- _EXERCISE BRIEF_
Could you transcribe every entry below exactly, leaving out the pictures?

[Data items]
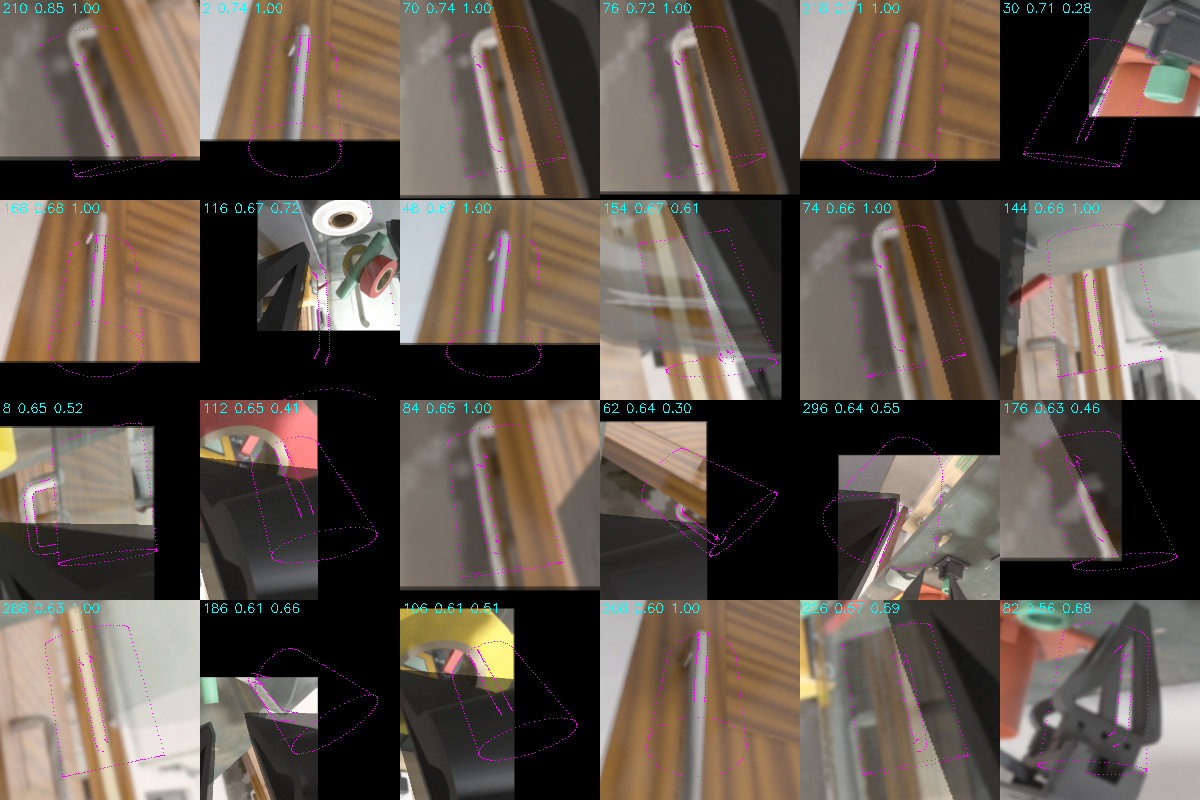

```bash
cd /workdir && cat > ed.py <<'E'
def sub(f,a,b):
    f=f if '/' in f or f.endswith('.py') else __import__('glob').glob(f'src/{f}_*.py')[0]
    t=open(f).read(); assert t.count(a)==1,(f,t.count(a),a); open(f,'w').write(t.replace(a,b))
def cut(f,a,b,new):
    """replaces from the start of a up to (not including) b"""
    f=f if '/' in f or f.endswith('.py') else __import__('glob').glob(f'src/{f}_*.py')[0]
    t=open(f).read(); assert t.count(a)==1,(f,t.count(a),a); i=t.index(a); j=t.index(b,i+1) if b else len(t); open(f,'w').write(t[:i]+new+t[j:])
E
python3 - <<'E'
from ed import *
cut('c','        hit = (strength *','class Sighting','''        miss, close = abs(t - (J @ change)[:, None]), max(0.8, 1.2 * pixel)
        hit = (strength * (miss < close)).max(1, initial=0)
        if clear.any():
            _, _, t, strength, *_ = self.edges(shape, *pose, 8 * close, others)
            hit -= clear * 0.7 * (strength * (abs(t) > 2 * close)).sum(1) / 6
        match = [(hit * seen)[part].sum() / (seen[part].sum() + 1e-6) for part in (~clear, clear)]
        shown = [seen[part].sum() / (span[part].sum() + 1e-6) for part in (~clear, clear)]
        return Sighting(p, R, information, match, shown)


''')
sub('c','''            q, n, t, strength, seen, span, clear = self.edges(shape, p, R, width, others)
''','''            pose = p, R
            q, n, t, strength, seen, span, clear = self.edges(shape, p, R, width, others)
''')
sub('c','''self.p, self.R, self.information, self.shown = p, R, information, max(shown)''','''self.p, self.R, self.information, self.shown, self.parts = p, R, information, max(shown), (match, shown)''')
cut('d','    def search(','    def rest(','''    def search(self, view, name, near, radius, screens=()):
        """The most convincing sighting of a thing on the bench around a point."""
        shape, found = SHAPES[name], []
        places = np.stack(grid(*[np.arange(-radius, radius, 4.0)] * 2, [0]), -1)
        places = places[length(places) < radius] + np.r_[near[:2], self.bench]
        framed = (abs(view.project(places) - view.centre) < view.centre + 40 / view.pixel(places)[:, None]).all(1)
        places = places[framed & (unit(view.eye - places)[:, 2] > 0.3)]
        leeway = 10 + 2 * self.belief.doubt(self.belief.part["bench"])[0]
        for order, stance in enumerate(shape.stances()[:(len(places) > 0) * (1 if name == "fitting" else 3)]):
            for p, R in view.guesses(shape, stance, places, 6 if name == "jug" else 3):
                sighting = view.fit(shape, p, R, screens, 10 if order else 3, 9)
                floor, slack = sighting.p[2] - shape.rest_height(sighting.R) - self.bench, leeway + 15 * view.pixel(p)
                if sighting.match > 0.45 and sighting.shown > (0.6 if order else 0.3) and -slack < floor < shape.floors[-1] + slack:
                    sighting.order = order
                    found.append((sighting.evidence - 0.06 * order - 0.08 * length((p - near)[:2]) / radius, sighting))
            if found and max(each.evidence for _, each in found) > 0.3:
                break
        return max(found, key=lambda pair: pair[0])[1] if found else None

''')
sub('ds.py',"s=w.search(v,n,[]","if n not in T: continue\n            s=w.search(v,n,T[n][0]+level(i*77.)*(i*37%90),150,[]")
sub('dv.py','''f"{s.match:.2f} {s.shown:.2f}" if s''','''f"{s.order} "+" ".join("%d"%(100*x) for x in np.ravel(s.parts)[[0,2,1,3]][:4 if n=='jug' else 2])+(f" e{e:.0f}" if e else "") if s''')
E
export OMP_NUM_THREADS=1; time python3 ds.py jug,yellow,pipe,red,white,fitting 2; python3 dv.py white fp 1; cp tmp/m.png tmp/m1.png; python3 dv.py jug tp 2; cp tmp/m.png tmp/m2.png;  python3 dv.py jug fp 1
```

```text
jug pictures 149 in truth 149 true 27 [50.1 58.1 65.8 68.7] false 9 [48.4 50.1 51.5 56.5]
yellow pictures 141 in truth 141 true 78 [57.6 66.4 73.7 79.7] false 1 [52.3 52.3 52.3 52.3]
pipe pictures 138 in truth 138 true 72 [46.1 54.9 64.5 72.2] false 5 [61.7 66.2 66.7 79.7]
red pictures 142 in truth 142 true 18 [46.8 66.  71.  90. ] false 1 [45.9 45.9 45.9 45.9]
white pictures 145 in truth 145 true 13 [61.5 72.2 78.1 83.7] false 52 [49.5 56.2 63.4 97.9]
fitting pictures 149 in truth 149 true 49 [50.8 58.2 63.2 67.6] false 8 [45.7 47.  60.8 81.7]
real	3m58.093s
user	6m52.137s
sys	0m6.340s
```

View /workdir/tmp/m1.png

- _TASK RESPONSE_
```bash
cd /workdir && cat > ed.py <<'E'
def sub(f,a,b):
    f=f if '/' in f or f.endswith('.py') else __import__('glob').glob(f'src/{f}_*.py')[0]
    t=open(f).read(); assert t.count(a)==1,(f,t.count(a),a); open(f,'w').write(t.replace(a,b))
def cut(f,a,b,new):
    """replaces from the start of a up to (not including) b"""
    f=f if '/' in f or f.endswith('.py') else __import__('glob').glob(f'src/{f}_*.py')[0]
    t=open(f).read(); assert t.count(a)==1,(f,t.count(a),a); i=t.index(a); j=t.index(b,i+1) if b else len(t); open(f,'w').write(t[:i]+new+t[j:])
E
python3 - <<'E'
from ed import *
cut('c','        hit = (strength *','class Sighting','''        miss, close = abs(t - (J @ change)[:, None]), max(0.8, 1.2 * pixel)
        hit = (strength * (miss < close)).max(1, initial=0)
        if clear.any():
            _, _, t, strength, *_ = self.edges(shape, *pose, 8 * close, others)
            hit -= clear * 0.7 * (strength * (abs(t) > 2 * close)).sum(1) / 6
        match = [(hit * seen)[part].sum() / (seen[part].sum() + 1e-6) for part in (~clear, clear)]
        shown = [seen[part].sum() / (span[part].sum() + 1e-6) for part in (~clear, clear)]
        return Sighting(p, R, information, match, shown)


''')
sub('c','''            q, n, t, strength, seen, span, clear = self.edges(shape, p, R, width, others)
''','''            pose = p, R
            q, n, t, strength, seen, span, clear = self.edges(shape, p, R, width, others)
''')
sub('c','''self.p, self.R, self.information, self.shown = p, R, information, max(shown)''','''self.p, self.R, self.information, self.shown, self.parts = p, R, information, max(shown), (match, shown)''')
cut('d','    def search(','    def rest(','''    def search(self, view, name, near, radius, screens=()):
        """The most convincing sighting of a thing on the bench around a point."""
        shape, found = SHAPES[name], []
        places = np.stack(grid(*[np.arange(-radius, radius, 4.0)] * 2, [0]), -1)
        places = places[length(places) < radius] + np.r_[near[:2], self.bench]
        framed = (abs(view.project(places) - view.centre) < view.centre + 40 / view.pixel(places)[:, None]).all(1)
        places = places[framed & (unit(view.eye - places)[:, 2] > 0.3)]
        leeway = 10 + 2 * self.belief.doubt(self.belief.part["bench"])[0]
        for order, stance in enumerate(shape.stances()[:(len(places) > 0) * (1 if name == "fitting" else 3)]):
            for p, R in view.guesses(shape, stance, places, 6 if name == "jug" else 3):
                sighting = view.fit(shape, p, R, screens, 10 if order else 3, 9)
                floor, slack = sighting.p[2] - shape.rest_height(sighting.R) - self.bench, leeway + 15 * view.pixel(p)
                if sighting.match > 0.45 and sighting.shown > (0.6 if order else 0.3) and -slack < floor < shape.floors[-1] + slack:
                    sighting.order = order
                    found.append((sighting.evidence - 0.06 * order - 0.08 * length((p - near)[:2]) / radius, sighting))
            if found and max(each.evidence for _, each in found) > 0.3:
                break
        return max(found, key=lambda pair: pair[0])[1] if found else None

''')
sub('ds.py',"s=w.search(v,n,[]","if n not in T: continue\n            s=w.search(v,n,T[n][0]+level(i*77.)*(i*37%90),150,[]")
sub('dv.py','''f"{s.match:.2f} {s.shown:.2f}" if s''','''f"{s.order} "+" ".join("%d"%(100*x) for x in np.ravel(s.parts)[[0,2,1,3]][:4 if n=='jug' else 2])+(f" e{e:.0f}" if e else "") if s''')
E
export OMP_NUM_THREADS=1; time python3 ds.py jug,yellow,pipe,red,white,fitting 2; python3 dv.py white fp 1; cp tmp/m.png tmp/m1.png; python3 dv.py jug tp 2; cp tmp/m.png tmp/m2.png;  python3 dv.py jug fp 1
```

```text
jug pictures 149 in truth 149 true 27 [50.1 58.1 65.8 68.7] false 9 [48.4 50.1 51.5 56.5]
yellow pictures 141 in truth 141 true 78 [57.6 66.4 73.7 79.7] false 1 [52.3 52.3 52.3 52.3]
pipe pictures 138 in truth 138 true 72 [46.1 54.9 64.5 72.2] false 5 [61.7 66.2 66.7 79.7]
red pictures 142 in truth 142 true 18 [46.8 66.  71.  90. ] false 1 [45.9 45.9 45.9 45.9]
white pictures 145 in truth 145 true 13 [61.5 72.2 78.1 83.7] false 52 [49.5 56.2 63.4 97.9]
fitting pictures 149 in truth 149 true 49 [50.8 58.2 63.2 67.6] false 8 [45.7 47.  60.8 81.7]
real	3m58.093s
user	6m52.137s
sys	0m6.340s
```

View /workdir/tmp/m1.png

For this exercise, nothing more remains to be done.